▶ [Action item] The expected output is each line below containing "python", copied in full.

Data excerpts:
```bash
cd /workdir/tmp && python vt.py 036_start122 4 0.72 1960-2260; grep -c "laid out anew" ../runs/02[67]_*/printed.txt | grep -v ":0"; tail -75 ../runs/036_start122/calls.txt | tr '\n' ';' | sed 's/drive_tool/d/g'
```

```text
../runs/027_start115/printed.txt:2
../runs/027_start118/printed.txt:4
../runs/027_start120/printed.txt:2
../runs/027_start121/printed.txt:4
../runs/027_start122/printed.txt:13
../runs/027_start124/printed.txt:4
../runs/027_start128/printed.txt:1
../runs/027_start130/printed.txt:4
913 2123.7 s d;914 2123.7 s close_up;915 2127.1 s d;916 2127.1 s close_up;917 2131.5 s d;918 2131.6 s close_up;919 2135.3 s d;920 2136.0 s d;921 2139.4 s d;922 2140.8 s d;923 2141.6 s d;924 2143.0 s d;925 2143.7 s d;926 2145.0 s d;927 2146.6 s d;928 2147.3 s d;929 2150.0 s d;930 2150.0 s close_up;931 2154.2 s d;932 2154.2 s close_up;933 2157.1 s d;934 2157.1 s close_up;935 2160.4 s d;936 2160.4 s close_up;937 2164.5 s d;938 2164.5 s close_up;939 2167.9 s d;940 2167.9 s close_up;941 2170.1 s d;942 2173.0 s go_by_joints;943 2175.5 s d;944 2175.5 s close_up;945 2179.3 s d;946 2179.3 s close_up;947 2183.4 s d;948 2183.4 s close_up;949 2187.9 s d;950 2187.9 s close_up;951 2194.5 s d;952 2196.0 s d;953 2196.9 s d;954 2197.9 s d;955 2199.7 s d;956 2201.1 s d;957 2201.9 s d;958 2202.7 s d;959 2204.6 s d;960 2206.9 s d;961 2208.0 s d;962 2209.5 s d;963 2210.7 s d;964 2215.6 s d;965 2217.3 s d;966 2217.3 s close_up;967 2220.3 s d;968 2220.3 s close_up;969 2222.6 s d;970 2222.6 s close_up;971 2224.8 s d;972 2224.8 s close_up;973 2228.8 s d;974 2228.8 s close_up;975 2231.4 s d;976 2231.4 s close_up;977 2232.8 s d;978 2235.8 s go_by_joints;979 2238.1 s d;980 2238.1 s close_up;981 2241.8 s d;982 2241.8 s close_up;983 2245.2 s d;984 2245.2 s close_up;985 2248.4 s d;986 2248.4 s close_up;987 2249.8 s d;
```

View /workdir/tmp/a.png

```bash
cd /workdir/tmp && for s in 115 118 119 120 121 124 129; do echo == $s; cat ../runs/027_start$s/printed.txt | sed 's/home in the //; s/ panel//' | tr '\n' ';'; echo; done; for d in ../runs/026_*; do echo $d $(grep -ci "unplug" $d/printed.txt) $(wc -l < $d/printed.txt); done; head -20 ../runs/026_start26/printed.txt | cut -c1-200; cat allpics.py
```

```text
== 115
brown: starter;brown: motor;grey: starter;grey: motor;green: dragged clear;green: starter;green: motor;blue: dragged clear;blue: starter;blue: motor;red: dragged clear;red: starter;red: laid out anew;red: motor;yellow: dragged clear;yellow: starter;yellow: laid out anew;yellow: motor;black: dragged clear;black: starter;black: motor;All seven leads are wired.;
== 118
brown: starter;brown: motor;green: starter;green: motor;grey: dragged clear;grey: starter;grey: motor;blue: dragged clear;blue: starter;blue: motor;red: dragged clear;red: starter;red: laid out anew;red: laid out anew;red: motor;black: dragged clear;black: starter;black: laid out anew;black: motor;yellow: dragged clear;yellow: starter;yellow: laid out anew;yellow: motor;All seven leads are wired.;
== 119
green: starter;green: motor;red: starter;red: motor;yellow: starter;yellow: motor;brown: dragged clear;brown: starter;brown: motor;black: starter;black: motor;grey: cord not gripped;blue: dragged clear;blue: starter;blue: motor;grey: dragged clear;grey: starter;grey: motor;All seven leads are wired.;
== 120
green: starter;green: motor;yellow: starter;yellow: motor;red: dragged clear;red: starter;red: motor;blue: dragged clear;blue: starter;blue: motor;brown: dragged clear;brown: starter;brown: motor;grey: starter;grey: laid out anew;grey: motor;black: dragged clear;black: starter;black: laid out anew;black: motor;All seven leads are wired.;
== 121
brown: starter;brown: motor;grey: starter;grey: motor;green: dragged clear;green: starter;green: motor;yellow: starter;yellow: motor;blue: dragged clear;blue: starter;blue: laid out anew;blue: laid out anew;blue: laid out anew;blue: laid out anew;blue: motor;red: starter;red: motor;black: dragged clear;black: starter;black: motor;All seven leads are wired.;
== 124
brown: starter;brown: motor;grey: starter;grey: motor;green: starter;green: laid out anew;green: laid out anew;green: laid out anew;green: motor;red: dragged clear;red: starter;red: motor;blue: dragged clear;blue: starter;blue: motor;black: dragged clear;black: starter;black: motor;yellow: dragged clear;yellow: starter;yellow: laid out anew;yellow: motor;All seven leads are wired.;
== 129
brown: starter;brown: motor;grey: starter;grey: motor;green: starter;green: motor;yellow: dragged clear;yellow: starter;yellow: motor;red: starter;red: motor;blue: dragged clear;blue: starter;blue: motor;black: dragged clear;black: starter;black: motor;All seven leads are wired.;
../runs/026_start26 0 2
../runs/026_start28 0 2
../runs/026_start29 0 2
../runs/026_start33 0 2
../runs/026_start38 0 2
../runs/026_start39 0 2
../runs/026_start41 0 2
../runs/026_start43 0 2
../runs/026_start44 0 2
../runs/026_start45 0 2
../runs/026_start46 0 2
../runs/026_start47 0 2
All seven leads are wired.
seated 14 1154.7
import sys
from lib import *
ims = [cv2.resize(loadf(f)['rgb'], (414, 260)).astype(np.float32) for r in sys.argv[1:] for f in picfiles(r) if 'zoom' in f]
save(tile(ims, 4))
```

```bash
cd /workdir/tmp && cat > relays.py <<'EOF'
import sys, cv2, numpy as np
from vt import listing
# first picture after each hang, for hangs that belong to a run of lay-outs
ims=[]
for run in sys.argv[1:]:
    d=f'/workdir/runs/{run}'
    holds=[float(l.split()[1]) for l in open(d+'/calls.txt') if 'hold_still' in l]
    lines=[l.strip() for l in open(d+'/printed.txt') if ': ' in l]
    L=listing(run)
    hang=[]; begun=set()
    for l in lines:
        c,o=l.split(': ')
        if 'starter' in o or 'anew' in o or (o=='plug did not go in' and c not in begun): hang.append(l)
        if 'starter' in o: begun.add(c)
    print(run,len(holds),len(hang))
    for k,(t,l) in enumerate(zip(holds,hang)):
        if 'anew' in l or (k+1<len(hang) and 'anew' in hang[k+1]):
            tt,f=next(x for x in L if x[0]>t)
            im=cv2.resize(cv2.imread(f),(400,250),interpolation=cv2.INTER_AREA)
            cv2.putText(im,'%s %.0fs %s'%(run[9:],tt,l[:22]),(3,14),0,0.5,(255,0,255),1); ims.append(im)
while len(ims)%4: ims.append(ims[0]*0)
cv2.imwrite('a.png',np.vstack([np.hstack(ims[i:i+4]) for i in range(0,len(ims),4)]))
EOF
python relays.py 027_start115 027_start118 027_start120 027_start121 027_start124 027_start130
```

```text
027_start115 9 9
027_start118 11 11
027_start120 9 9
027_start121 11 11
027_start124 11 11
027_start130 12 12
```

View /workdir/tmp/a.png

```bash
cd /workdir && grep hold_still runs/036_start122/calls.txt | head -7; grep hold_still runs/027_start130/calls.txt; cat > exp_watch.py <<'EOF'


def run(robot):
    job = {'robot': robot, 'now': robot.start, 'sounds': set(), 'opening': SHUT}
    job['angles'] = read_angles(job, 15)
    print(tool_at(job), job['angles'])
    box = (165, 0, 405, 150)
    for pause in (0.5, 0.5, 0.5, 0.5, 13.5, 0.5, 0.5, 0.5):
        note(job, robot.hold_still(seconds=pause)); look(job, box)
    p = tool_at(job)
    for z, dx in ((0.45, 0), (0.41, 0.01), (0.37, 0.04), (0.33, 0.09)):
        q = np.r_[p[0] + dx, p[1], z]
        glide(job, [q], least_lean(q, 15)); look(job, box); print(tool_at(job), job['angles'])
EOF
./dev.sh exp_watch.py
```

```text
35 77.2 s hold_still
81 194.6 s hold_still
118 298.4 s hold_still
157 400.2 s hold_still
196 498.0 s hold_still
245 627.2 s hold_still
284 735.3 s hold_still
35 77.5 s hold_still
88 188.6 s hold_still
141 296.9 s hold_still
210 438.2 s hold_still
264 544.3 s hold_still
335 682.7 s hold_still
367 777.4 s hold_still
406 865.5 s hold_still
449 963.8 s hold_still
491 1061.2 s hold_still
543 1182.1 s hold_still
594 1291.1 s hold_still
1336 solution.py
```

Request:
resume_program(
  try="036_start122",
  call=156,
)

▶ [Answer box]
cd /workdir/tmp && python vt.py 036_start122 4 0.72 1960-2260; grep -c "laid out anew" ../runs/02[67]_*/printed.txt | grep -v ":0"; tail -75 ../runs/036_start122/calls.txt | tr '\n' ';' | sed 's/drive_tool/d/g'
python relays.py 027_start115 027_start118 027_start120 027_start121 027_start124 027_start130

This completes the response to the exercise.